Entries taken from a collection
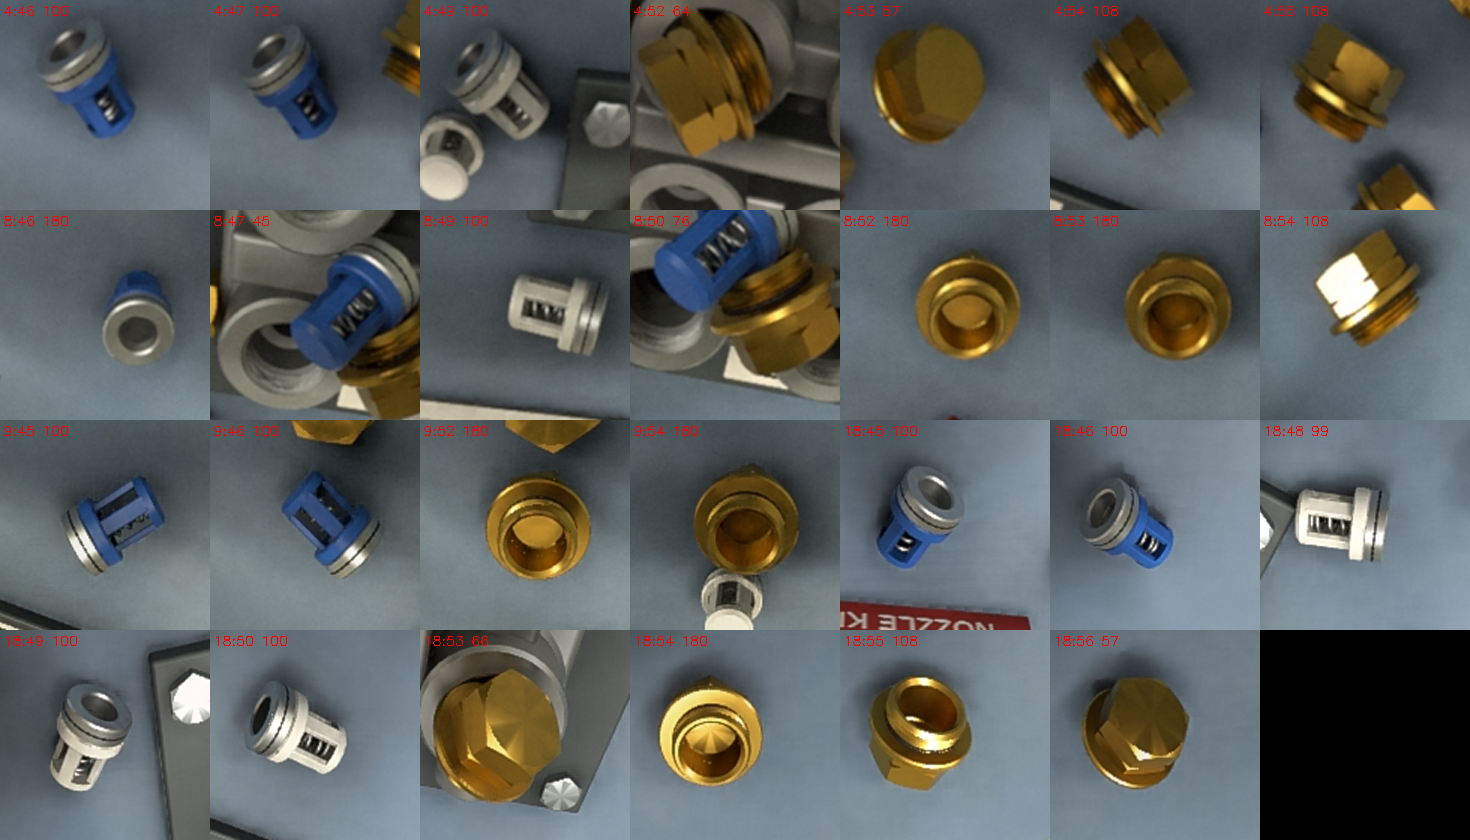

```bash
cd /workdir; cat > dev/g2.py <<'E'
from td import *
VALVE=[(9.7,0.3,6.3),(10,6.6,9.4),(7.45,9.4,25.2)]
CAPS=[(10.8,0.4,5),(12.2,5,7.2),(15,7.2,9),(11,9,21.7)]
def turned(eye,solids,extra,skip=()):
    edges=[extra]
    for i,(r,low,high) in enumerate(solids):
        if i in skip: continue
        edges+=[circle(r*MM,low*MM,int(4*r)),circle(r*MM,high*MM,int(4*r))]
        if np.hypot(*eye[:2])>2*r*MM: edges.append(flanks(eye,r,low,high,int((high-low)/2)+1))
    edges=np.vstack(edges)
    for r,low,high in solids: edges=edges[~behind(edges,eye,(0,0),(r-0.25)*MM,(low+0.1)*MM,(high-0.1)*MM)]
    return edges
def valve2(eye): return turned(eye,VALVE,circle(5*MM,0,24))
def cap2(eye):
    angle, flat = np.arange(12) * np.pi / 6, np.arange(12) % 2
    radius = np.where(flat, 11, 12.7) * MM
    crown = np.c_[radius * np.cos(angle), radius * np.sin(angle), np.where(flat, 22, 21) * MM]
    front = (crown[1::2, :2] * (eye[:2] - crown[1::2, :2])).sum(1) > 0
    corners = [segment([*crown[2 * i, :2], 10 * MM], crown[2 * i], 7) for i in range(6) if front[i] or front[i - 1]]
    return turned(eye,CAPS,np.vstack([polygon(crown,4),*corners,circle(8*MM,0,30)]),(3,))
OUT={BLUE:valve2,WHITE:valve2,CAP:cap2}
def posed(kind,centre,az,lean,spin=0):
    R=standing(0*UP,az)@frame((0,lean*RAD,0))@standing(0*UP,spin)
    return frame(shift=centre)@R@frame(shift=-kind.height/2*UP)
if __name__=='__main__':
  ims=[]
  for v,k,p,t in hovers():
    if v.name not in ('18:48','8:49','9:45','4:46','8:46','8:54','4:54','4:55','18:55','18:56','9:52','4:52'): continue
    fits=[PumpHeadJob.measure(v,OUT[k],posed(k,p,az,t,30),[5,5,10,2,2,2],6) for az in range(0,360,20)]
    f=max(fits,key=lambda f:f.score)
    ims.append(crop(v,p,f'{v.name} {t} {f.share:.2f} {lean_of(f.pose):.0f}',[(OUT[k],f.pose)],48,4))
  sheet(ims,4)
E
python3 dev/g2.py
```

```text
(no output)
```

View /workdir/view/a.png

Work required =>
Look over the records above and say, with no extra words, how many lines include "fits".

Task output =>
2